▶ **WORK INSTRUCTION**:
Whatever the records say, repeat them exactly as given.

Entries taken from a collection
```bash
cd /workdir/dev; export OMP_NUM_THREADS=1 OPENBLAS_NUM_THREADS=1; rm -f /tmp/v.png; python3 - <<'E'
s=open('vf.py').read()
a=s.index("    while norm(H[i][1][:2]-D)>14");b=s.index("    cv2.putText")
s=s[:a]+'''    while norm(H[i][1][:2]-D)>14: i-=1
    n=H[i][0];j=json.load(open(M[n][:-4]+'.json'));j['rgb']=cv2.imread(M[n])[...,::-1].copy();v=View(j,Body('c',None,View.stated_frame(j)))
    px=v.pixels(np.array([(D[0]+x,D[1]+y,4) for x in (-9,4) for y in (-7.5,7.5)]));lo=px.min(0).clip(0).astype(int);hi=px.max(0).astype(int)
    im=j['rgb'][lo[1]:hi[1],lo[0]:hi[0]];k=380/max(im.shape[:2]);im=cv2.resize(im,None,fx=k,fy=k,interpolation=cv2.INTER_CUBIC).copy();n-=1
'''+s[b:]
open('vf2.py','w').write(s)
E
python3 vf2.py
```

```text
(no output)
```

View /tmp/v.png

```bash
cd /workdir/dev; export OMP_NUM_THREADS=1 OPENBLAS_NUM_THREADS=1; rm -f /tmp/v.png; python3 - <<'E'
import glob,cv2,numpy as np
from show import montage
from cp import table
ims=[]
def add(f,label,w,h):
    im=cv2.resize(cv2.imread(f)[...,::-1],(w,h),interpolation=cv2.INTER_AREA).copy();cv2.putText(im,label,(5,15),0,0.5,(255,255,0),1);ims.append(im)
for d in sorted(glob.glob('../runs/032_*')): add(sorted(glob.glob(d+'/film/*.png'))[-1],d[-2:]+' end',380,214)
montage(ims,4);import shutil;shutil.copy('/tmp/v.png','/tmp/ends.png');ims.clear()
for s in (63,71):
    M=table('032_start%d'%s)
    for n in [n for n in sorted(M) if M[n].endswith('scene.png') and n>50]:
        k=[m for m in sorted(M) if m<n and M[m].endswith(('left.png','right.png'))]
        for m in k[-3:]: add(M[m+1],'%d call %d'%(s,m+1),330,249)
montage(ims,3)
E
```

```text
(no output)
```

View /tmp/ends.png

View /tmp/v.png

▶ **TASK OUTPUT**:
```bash
cd /workdir/dev; export OMP_NUM_THREADS=1 OPENBLAS_NUM_THREADS=1; rm -f /tmp/v.png; python3 - <<'E'
s=open('vf.py').read()
a=s.index("    while norm(H[i][1][:2]-D)>14");b=s.index("    cv2.putText")
s=s[:a]+'''    while norm(H[i][1][:2]-D)>14: i-=1
    n=H[i][0];j=json.load(open(M[n][:-4]+'.json'));j['rgb']=cv2.imread(M[n])[...,::-1].copy();v=View(j,Body('c',None,View.stated_frame(j)))
    px=v.pixels(np.array([(D[0]+x,D[1]+y,4) for x in (-9,4) for y in (-7.5,7.5)]));lo=px.min(0).clip(0).astype(int);hi=px.max(0).astype(int)
    im=j['rgb'][lo[1]:hi[1],lo[0]:hi[0]];k=380/max(im.shape[:2]);im=cv2.resize(im,None,fx=k,fy=k,interpolation=cv2.INTER_CUBIC).copy();n-=1
'''+s[b:]
open('vf2.py','w').write(s)
E
python3 vf2.py
```

```text
(no output)
```

View /tmp/v.png

```bash
cd /workdir/dev; export OMP_NUM_THREADS=1 OPENBLAS_NUM_THREADS=1; rm -f /tmp/v.png; python3 - <<'E'
import glob,cv2,numpy as np
from show import montage
from cp import table
ims=[]
def add(f,label,w,h):
    im=cv2.resize(cv2.imread(f)[...,::-1],(w,h),interpolation=cv2.INTER_AREA).copy();cv2.putText(im,label,(5,15),0,0.5,(255,255,0),1);ims.append(im)
for d in sorted(glob.glob('../runs/032_*')): add(sorted(glob.glob(d+'/film/*.png'))[-1],d[-2:]+' end',380,214)
montage(ims,4);import shutil;shutil.copy('/tmp/v.png','/tmp/ends.png');ims.clear()
for s in (63,71):
    M=table('032_start%d'%s)
    for n in [n for n in sorted(M) if M[n].endswith('scene.png') and n>50]:
        k=[m for m in sorted(M) if m<n and M[m].endswith(('left.png','right.png'))]
        for m in k[-3:]: add(M[m+1],'%d call %d'%(s,m+1),330,249)
montage(ims,3)
E
```

```text
(no output)
```

View /tmp/ends.png

View /tmp/v.png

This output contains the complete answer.